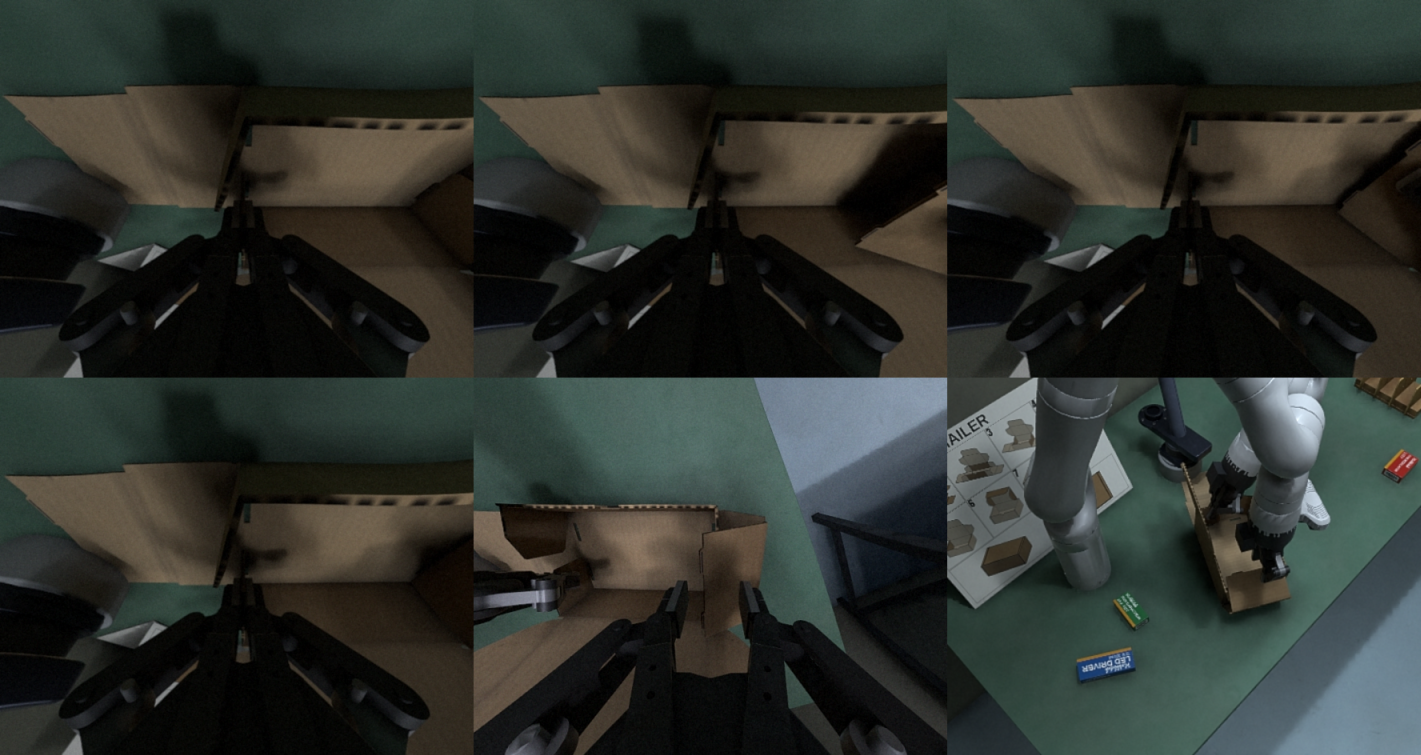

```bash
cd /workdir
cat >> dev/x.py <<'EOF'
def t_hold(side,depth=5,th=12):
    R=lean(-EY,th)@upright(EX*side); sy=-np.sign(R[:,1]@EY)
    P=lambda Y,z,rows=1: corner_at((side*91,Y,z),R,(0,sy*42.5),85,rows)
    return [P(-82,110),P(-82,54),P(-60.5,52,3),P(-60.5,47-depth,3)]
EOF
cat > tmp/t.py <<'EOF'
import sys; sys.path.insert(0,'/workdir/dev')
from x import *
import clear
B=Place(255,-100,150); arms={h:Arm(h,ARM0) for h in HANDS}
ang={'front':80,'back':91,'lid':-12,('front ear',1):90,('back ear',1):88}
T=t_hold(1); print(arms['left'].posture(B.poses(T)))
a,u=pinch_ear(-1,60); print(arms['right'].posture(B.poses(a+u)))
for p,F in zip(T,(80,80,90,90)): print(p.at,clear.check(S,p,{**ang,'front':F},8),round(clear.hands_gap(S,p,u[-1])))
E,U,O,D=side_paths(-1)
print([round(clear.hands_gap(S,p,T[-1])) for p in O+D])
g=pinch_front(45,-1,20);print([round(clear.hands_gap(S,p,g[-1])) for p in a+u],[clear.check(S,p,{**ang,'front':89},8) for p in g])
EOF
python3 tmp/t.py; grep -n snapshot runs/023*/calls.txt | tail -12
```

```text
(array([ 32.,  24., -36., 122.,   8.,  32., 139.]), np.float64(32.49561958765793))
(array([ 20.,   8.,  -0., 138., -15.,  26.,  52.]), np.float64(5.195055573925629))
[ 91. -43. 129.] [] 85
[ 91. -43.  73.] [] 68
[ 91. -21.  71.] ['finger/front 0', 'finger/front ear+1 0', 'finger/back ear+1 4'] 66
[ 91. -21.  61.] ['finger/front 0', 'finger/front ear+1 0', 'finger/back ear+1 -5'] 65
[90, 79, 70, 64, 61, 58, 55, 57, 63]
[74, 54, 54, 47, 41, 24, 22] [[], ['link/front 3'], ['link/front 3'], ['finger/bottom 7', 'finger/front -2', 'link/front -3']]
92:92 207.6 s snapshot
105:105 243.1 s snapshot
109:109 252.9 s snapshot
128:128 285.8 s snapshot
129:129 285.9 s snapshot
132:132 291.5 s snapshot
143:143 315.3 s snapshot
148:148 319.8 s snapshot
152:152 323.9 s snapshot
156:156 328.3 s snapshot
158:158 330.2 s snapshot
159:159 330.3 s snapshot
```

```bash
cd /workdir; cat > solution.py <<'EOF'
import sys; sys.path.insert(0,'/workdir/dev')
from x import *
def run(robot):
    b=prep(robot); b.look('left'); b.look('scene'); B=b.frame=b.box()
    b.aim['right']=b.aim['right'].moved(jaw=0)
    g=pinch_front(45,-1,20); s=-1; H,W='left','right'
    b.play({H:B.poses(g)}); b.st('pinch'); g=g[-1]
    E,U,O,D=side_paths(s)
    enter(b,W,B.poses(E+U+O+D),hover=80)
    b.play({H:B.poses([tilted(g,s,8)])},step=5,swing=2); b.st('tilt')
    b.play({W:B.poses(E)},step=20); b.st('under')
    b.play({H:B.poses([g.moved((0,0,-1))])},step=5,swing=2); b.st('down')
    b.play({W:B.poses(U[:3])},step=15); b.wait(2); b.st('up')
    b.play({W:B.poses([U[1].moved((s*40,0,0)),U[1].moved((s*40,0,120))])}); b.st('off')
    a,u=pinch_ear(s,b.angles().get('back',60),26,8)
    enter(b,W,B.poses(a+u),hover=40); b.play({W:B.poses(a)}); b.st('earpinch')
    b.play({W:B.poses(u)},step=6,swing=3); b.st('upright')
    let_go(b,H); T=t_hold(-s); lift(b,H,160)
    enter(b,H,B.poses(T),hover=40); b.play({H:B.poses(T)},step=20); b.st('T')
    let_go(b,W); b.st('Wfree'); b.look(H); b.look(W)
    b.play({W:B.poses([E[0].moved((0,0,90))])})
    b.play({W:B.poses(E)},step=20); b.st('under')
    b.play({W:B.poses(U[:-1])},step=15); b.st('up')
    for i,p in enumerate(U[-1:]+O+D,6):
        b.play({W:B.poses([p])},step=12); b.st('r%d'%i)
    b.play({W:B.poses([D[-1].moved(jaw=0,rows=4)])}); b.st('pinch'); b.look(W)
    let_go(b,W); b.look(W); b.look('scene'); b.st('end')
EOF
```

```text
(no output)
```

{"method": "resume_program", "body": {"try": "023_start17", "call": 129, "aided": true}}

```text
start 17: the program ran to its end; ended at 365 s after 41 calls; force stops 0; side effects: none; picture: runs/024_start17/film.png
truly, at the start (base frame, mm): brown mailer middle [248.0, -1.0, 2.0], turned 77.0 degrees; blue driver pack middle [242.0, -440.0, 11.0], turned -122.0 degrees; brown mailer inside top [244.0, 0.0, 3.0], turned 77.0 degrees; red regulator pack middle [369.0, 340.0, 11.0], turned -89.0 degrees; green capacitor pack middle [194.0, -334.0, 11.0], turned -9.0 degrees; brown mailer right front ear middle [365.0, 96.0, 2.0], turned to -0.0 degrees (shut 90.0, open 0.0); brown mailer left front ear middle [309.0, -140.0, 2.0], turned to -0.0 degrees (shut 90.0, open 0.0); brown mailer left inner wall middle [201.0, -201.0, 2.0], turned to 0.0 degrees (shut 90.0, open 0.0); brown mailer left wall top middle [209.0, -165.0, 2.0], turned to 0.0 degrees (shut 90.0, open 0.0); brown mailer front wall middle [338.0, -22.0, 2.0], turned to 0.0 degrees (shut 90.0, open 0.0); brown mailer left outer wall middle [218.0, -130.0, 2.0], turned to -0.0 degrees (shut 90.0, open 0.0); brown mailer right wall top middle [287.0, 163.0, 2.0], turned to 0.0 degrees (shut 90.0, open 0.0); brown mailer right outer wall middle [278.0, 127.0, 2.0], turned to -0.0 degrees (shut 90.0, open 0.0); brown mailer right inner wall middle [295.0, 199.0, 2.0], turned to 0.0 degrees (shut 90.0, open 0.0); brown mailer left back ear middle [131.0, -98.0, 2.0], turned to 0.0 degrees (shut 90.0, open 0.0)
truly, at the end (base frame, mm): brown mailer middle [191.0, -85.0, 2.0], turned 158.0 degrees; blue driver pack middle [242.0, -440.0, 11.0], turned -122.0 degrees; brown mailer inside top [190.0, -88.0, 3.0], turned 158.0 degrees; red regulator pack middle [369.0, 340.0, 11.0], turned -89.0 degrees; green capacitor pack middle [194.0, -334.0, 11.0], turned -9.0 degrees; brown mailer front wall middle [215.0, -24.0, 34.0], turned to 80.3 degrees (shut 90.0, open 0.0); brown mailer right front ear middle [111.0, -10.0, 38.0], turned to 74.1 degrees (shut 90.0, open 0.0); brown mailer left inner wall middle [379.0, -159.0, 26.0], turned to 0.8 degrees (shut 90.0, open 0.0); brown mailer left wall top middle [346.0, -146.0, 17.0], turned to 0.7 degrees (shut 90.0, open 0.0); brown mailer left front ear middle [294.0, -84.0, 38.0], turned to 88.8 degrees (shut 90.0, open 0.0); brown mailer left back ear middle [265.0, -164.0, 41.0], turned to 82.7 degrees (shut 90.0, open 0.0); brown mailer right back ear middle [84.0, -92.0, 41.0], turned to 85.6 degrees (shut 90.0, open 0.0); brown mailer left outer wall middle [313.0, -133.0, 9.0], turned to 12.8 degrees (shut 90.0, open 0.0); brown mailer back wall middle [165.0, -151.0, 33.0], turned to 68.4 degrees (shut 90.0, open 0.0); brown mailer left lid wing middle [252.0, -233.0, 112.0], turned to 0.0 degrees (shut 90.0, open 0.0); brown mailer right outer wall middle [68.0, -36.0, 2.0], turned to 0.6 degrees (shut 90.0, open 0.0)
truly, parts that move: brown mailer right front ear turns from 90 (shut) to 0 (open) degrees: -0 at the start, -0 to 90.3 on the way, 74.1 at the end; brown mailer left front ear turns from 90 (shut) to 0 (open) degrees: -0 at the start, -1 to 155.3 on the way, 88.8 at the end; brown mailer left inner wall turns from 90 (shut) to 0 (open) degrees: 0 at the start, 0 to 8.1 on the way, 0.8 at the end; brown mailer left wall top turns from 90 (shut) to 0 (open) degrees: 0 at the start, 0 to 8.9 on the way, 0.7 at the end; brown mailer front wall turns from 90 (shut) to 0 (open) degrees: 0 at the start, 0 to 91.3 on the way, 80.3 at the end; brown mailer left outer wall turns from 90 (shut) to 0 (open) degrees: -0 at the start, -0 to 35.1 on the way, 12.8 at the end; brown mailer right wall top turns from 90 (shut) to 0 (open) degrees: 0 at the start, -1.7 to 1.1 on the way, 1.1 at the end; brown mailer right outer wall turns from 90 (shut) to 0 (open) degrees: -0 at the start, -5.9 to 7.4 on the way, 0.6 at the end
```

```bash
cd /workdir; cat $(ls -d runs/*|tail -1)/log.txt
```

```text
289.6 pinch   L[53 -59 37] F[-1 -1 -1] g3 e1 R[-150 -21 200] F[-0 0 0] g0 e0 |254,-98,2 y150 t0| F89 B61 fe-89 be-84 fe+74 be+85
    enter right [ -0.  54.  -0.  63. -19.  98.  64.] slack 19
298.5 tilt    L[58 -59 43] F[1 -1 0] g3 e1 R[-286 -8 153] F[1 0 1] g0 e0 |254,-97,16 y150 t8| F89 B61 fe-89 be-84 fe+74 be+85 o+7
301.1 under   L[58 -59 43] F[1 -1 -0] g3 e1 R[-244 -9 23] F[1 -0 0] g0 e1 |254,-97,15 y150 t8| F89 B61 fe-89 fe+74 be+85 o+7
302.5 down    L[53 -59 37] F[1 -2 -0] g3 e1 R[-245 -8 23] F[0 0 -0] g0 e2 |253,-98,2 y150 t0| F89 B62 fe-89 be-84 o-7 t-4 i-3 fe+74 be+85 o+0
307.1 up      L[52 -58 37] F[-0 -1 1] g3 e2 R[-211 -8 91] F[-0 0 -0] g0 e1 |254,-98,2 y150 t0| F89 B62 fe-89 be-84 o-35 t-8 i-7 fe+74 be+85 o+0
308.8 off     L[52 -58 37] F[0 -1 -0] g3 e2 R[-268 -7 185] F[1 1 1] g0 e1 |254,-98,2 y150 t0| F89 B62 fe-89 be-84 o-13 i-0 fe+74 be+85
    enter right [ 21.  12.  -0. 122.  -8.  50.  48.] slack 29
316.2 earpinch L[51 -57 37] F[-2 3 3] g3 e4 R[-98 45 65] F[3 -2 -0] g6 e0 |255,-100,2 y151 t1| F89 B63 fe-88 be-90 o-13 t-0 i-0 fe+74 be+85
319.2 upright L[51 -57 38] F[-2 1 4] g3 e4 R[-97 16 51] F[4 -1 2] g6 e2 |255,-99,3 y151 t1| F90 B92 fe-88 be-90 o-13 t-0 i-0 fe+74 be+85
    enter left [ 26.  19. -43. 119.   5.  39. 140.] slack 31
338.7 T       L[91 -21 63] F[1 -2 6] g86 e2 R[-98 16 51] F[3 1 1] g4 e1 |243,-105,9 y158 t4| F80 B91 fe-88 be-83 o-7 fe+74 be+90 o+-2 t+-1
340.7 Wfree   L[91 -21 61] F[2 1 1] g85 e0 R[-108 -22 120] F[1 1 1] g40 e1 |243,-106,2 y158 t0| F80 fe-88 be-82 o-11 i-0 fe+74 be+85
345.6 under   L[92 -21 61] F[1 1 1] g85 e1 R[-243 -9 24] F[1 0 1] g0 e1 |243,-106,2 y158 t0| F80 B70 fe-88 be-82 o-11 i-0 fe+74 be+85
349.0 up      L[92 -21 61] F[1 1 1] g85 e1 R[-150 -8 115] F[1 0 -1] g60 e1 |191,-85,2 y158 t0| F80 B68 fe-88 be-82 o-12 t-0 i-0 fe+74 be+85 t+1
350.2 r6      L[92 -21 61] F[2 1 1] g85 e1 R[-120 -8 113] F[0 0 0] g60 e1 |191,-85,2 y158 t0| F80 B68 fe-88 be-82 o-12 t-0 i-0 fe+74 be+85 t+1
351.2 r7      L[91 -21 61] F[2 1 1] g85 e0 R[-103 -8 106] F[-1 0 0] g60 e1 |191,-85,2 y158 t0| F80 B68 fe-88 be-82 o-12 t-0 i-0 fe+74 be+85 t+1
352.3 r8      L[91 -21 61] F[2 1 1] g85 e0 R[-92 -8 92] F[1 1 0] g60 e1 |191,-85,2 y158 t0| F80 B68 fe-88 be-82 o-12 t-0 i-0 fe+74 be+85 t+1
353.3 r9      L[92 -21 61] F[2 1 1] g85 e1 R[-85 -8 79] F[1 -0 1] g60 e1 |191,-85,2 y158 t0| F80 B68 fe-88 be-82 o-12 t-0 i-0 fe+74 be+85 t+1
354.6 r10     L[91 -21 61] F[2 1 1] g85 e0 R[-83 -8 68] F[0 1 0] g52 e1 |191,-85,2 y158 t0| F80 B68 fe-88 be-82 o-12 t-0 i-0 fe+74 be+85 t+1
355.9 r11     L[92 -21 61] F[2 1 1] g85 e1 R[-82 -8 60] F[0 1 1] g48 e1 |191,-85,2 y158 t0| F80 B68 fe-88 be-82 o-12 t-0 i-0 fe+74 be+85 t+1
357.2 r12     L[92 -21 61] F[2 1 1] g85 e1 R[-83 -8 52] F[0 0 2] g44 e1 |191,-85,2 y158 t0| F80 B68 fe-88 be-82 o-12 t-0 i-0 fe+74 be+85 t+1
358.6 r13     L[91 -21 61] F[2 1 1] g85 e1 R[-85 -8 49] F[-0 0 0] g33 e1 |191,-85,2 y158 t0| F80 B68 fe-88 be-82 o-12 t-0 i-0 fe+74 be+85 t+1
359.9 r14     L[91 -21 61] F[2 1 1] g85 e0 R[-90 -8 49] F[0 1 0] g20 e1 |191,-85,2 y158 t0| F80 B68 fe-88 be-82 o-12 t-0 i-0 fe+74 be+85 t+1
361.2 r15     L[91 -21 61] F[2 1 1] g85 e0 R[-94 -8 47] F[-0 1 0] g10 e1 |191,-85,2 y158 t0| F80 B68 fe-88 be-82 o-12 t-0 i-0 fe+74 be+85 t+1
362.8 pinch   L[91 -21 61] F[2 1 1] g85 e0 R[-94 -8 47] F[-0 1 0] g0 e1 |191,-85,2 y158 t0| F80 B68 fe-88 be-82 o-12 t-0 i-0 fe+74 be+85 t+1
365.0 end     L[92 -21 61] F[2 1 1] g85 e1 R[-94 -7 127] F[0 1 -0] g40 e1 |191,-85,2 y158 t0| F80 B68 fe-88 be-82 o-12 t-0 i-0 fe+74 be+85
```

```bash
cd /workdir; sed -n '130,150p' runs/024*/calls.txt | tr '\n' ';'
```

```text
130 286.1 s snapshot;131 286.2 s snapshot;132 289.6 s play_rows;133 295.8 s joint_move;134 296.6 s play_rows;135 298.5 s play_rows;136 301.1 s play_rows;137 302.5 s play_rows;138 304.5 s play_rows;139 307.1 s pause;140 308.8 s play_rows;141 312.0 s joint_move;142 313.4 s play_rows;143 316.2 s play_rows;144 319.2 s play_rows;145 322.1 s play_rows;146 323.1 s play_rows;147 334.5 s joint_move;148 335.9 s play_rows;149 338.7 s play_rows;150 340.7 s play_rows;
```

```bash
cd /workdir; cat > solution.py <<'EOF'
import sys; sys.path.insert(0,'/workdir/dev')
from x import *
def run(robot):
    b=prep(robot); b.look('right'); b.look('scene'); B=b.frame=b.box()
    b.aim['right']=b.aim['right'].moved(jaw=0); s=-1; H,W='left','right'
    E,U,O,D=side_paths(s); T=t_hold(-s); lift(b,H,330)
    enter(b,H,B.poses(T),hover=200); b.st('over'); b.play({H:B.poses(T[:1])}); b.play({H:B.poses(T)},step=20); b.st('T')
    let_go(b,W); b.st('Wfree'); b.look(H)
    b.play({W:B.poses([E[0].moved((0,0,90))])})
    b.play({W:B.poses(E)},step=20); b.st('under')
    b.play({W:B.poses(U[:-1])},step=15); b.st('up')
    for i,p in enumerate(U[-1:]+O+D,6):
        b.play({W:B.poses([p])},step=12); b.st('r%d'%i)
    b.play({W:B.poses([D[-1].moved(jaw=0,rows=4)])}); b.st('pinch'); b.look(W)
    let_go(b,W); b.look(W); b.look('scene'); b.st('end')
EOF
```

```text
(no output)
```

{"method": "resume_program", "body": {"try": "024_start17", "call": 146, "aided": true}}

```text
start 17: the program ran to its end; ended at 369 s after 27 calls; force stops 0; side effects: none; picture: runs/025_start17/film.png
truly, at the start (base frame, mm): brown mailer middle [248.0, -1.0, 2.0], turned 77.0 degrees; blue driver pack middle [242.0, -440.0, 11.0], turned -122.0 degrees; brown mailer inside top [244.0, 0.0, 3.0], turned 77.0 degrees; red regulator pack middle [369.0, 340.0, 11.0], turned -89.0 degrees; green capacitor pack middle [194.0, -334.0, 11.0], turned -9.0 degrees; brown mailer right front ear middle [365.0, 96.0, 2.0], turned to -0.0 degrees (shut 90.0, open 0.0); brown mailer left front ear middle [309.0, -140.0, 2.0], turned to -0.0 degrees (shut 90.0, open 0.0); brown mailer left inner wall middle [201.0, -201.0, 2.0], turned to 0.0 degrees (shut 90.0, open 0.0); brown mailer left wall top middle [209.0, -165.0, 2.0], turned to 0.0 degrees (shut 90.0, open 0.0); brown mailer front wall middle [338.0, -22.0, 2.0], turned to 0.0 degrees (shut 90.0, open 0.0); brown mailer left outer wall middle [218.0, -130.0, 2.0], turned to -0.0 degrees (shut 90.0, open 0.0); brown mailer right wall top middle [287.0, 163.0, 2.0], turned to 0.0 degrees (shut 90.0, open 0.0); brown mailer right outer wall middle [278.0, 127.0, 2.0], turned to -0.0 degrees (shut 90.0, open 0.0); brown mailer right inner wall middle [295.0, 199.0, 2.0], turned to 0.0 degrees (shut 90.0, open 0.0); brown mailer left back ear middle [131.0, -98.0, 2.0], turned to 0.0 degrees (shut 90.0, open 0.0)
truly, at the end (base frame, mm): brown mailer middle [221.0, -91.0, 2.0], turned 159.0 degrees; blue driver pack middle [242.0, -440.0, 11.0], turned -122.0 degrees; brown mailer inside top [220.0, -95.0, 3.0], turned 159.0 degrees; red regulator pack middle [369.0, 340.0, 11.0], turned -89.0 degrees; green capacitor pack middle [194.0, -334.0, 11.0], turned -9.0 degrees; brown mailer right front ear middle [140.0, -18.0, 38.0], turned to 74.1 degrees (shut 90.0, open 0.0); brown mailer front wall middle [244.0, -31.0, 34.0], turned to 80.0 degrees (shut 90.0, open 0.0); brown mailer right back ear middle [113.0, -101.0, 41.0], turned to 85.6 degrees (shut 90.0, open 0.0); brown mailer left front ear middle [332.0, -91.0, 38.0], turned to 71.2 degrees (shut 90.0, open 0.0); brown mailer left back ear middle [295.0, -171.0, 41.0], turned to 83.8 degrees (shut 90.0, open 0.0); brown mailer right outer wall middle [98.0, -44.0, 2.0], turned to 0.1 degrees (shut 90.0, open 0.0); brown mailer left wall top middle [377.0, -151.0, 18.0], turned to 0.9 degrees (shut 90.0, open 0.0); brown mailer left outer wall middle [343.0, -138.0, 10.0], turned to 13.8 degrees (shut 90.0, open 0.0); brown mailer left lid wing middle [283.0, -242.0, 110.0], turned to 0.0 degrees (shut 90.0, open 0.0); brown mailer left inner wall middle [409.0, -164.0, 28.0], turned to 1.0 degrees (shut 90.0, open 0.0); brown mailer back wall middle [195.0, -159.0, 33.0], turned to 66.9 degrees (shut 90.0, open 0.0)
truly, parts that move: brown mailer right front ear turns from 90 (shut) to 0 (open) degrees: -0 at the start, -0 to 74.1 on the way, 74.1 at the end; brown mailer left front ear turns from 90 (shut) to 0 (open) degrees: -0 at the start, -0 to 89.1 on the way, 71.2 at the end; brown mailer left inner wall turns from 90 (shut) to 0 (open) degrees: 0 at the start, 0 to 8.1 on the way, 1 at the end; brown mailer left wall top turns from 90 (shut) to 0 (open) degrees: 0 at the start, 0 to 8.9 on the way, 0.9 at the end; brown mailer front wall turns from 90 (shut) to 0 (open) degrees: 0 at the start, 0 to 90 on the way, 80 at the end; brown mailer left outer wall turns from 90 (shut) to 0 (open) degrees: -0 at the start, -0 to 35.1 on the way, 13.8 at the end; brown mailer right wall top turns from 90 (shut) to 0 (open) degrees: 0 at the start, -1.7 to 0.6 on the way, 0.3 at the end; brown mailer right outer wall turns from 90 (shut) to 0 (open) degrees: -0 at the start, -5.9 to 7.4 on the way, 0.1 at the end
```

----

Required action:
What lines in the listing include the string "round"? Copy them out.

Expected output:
for p,F in zip(T,(80,80,90,90)): print(p.at,clear.check(S,p,{**ang,'front':F},8),round(clear.hands_gap(S,p,u[-1])))
print([round(clear.hands_gap(S,p,T[-1])) for p in O+D])
g=pinch_front(45,-1,20);print([round(clear.hands_gap(S,p,g[-1])) for p in a+u],[clear.check(S,p,{**ang,'front':89},8) for p in g])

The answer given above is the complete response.